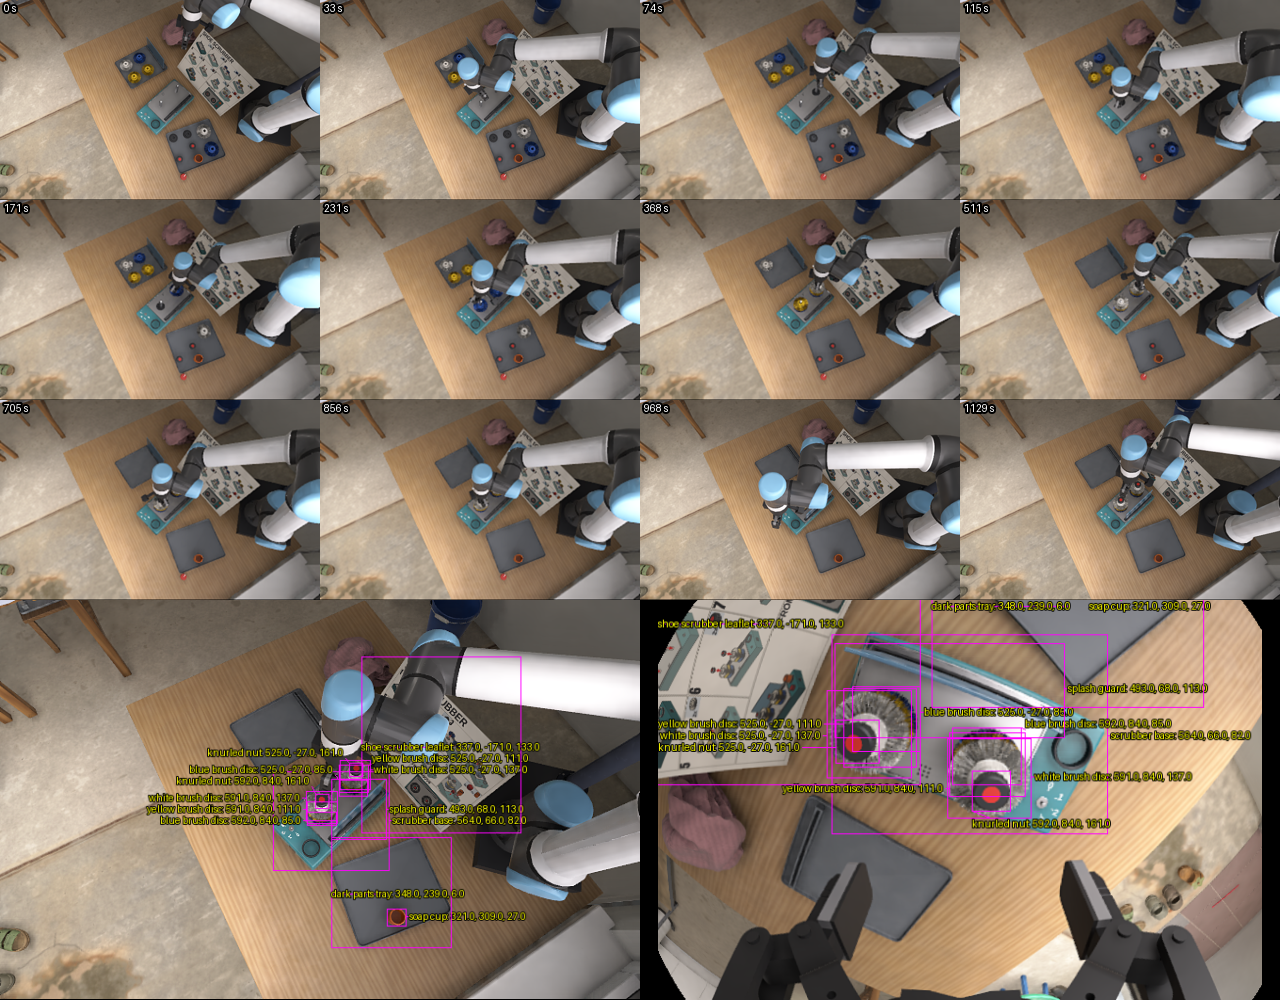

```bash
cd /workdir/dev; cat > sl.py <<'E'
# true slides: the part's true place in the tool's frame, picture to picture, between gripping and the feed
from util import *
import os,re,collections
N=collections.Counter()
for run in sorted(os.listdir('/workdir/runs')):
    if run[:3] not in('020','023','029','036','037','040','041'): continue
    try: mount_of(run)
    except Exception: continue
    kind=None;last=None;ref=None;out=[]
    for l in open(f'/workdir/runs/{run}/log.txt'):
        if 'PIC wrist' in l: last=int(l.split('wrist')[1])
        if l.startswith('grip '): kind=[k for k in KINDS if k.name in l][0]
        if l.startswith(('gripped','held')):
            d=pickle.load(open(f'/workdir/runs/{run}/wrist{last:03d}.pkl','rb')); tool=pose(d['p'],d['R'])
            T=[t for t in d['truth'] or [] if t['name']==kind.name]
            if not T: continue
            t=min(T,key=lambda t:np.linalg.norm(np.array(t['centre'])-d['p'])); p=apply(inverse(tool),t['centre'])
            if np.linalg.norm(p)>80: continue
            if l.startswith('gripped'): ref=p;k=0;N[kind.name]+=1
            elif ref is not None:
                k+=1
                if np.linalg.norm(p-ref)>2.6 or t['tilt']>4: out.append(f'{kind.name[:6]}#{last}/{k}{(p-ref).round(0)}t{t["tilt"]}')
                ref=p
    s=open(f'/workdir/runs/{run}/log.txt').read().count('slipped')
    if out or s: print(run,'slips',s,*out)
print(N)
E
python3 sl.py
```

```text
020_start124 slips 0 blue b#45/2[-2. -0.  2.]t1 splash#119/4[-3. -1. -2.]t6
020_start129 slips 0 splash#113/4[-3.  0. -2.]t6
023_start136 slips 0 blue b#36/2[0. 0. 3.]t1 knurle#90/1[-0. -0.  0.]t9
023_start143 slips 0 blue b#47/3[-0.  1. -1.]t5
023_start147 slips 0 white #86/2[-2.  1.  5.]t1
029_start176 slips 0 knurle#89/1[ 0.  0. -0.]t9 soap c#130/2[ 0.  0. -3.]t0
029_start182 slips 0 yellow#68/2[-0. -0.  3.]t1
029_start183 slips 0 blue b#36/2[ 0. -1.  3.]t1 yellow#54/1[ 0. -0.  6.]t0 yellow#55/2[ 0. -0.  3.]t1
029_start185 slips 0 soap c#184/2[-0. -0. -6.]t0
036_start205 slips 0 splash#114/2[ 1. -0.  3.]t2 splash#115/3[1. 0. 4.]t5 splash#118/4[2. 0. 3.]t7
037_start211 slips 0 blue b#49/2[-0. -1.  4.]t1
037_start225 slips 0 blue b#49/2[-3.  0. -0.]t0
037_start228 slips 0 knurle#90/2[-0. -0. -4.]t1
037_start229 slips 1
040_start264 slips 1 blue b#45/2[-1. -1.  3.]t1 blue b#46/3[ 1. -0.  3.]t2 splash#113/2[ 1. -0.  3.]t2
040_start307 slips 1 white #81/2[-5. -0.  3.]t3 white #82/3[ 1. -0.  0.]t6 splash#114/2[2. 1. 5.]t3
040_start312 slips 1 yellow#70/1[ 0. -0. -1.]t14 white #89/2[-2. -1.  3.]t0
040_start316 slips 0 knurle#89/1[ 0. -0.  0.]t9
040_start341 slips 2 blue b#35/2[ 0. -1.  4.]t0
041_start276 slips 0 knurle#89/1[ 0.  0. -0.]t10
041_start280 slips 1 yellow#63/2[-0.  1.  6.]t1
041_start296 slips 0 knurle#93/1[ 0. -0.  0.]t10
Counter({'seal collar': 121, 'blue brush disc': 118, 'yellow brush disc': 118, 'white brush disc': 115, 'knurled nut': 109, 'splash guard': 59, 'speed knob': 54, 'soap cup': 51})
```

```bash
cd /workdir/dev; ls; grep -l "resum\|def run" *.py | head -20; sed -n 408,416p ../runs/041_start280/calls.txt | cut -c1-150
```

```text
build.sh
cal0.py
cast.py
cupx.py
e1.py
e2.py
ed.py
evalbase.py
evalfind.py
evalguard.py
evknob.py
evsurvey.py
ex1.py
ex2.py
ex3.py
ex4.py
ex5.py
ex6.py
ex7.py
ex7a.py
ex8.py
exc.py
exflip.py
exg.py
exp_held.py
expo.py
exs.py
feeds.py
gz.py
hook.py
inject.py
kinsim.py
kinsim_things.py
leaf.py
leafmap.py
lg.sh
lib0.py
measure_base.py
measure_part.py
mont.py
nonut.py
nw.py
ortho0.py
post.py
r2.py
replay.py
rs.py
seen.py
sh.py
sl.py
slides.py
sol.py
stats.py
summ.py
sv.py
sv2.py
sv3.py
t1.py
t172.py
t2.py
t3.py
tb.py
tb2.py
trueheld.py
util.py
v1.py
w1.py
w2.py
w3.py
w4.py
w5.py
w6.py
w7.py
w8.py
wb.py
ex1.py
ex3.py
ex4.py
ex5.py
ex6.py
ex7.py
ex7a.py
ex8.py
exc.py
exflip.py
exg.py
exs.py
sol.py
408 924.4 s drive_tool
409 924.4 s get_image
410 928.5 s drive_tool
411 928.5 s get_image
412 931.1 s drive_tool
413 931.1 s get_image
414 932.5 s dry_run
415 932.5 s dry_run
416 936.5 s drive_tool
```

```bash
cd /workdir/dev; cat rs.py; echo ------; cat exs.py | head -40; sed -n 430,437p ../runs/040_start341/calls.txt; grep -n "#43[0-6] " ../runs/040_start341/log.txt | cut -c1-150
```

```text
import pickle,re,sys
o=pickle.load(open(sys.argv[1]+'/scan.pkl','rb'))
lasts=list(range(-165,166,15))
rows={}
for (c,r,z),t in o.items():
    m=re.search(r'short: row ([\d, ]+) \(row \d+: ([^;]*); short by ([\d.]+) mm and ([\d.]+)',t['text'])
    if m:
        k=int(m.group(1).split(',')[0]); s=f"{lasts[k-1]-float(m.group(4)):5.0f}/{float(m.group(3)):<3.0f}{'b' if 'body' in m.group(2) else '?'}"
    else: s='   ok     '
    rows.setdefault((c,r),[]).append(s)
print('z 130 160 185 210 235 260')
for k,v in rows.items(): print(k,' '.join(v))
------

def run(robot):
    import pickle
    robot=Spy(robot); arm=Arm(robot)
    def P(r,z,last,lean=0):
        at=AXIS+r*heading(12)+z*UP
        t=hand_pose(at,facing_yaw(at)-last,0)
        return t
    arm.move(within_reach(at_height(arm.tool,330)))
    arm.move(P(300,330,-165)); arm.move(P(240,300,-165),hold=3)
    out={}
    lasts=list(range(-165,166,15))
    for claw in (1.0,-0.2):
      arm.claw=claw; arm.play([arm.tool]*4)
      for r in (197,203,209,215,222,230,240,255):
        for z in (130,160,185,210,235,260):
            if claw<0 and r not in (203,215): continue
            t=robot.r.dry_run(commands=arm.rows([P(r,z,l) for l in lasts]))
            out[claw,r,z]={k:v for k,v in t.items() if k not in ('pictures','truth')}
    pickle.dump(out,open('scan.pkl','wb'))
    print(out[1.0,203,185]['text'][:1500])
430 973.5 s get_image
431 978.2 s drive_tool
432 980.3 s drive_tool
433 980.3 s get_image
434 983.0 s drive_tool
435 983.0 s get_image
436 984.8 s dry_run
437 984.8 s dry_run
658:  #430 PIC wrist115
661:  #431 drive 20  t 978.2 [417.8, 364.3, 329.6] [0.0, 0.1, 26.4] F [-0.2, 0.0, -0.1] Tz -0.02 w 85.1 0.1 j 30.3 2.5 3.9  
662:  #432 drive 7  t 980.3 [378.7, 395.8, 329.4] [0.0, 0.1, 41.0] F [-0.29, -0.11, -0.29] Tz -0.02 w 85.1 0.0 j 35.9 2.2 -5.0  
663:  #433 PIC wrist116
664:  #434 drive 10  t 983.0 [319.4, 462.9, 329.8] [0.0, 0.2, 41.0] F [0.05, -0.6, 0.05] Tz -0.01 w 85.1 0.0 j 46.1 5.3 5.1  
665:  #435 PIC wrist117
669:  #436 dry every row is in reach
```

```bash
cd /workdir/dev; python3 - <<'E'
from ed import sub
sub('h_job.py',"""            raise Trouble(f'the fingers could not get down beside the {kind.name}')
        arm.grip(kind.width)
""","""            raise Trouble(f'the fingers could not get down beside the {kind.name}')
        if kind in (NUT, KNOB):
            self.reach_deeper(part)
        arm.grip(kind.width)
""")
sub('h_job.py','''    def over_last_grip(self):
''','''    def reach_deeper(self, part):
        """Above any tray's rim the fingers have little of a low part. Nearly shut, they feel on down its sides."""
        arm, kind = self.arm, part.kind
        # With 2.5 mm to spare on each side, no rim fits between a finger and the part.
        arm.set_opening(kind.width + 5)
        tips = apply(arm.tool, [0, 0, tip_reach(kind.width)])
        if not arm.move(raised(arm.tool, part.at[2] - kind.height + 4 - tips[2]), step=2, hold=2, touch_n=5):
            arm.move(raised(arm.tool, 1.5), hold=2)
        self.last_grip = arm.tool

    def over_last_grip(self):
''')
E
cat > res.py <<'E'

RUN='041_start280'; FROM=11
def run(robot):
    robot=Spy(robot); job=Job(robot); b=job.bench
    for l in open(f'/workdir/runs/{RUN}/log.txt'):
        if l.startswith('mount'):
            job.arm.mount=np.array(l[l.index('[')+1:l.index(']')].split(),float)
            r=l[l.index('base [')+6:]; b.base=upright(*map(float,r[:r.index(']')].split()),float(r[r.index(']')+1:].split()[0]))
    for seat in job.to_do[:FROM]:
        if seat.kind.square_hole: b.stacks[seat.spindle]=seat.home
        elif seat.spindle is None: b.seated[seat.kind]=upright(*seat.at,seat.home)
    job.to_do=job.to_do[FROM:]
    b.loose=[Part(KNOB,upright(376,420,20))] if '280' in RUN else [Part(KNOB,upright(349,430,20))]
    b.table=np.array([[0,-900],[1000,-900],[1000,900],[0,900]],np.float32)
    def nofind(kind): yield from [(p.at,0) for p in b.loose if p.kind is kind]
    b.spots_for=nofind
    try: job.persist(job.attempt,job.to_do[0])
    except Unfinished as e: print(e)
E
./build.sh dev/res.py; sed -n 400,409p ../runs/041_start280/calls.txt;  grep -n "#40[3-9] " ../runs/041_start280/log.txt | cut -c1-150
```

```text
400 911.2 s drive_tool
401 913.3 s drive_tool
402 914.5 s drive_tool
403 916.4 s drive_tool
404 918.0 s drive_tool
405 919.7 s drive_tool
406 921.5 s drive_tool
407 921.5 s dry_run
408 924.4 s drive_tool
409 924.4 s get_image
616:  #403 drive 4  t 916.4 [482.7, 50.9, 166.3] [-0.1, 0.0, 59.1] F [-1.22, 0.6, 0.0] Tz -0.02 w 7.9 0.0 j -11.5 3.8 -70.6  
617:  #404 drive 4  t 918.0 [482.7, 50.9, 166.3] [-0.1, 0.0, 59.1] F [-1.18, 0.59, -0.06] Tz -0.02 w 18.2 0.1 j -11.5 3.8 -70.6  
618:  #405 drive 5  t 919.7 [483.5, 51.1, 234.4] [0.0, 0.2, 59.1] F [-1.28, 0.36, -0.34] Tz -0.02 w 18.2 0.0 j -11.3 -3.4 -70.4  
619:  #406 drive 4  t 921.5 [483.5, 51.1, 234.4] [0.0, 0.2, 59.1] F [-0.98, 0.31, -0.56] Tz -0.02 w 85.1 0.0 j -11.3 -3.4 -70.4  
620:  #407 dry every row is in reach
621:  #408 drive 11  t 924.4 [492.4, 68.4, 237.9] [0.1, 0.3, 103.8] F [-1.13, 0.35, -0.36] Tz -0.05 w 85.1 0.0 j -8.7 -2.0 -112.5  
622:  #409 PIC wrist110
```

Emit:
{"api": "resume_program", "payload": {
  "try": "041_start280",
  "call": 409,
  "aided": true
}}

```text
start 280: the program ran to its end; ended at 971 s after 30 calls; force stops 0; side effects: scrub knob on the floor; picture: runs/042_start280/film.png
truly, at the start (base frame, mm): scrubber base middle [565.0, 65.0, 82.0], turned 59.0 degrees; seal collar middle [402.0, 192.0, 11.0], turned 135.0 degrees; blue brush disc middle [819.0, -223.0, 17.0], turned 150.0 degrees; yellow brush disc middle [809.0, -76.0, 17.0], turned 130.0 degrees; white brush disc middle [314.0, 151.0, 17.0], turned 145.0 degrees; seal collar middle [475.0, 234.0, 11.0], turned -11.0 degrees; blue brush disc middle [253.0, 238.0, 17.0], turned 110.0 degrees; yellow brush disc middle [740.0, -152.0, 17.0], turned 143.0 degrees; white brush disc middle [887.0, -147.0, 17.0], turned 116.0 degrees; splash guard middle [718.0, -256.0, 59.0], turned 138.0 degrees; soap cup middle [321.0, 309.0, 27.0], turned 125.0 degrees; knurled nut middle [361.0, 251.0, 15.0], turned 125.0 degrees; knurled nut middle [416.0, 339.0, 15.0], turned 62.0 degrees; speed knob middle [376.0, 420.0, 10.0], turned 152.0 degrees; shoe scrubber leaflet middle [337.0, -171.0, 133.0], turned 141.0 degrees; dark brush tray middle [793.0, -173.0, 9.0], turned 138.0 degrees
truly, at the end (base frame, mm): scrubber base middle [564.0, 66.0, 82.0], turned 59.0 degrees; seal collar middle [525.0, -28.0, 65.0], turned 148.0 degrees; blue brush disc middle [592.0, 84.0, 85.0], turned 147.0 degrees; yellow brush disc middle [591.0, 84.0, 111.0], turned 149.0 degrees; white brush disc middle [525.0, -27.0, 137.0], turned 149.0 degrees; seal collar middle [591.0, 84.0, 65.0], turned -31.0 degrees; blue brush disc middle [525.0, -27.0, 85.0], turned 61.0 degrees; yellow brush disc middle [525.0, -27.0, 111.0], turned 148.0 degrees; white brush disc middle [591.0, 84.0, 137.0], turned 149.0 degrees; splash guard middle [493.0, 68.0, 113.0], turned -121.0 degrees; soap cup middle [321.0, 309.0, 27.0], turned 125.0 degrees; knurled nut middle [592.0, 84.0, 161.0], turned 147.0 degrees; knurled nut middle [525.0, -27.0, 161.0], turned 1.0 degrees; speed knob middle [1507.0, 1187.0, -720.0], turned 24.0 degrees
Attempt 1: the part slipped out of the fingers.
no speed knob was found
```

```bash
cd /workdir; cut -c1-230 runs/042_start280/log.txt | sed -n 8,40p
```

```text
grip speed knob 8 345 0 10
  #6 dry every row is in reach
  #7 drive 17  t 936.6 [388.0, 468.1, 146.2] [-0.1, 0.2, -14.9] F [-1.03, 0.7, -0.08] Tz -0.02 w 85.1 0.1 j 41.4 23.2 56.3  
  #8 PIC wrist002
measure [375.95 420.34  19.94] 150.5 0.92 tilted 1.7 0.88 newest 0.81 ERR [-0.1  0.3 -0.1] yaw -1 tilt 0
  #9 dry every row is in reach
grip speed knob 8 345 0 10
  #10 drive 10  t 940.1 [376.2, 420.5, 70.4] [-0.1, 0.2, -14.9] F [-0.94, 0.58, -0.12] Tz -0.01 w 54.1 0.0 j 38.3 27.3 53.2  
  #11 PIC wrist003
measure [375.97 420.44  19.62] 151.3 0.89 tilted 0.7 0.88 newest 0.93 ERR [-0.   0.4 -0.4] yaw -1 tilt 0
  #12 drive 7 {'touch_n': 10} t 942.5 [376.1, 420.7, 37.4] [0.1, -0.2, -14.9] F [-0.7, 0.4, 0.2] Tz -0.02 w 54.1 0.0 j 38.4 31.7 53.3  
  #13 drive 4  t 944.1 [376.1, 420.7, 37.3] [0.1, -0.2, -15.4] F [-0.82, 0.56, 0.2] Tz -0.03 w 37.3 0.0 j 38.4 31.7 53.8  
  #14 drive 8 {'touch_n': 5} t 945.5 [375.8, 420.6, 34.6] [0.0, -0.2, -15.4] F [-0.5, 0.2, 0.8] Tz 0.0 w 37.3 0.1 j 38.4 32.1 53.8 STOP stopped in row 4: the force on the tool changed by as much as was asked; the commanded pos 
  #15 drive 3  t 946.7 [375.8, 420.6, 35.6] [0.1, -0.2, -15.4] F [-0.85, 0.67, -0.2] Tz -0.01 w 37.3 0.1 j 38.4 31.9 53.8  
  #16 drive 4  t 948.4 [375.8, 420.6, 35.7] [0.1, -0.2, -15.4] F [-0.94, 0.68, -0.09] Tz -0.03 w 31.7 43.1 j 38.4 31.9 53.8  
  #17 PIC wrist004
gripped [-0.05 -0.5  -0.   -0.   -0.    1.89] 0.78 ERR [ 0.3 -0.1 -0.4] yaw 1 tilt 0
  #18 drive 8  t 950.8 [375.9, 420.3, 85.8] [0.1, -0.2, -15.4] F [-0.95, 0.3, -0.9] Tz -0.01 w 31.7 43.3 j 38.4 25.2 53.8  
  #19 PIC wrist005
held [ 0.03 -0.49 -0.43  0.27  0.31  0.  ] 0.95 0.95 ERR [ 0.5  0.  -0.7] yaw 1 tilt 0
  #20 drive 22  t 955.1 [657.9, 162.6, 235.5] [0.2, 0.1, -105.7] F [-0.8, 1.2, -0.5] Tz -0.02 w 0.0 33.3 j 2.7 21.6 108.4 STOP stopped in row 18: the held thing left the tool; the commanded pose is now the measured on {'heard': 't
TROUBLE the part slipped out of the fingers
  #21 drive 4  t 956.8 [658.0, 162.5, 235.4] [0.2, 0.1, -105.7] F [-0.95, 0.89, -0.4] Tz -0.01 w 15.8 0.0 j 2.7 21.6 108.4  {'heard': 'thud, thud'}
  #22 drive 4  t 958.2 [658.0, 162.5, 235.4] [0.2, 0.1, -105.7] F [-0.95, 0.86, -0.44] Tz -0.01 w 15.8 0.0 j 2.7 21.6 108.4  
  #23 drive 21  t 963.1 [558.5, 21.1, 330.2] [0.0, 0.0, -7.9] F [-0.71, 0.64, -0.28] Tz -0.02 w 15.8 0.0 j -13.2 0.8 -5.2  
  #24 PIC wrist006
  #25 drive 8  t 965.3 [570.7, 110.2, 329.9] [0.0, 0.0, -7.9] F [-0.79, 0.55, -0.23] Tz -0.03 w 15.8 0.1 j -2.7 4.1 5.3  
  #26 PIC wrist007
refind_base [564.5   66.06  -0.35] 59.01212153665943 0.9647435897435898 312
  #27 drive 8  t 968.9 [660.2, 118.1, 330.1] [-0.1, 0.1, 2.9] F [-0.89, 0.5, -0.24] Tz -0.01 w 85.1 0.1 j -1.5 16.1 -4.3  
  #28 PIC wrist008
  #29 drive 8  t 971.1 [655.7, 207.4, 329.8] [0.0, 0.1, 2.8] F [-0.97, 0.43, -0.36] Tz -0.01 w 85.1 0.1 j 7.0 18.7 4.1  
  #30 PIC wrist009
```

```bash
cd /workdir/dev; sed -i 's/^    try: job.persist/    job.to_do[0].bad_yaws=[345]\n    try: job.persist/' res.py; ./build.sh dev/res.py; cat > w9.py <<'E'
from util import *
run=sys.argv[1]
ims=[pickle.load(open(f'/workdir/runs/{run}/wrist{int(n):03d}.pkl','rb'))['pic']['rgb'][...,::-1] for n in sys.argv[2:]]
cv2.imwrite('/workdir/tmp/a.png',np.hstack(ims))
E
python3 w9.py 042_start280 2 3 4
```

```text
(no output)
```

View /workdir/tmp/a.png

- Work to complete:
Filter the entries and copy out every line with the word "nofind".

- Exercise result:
    def nofind(kind): yield from [(p.at,0) for p in b.loose if p.kind is kind]
    b.spots_for=nofind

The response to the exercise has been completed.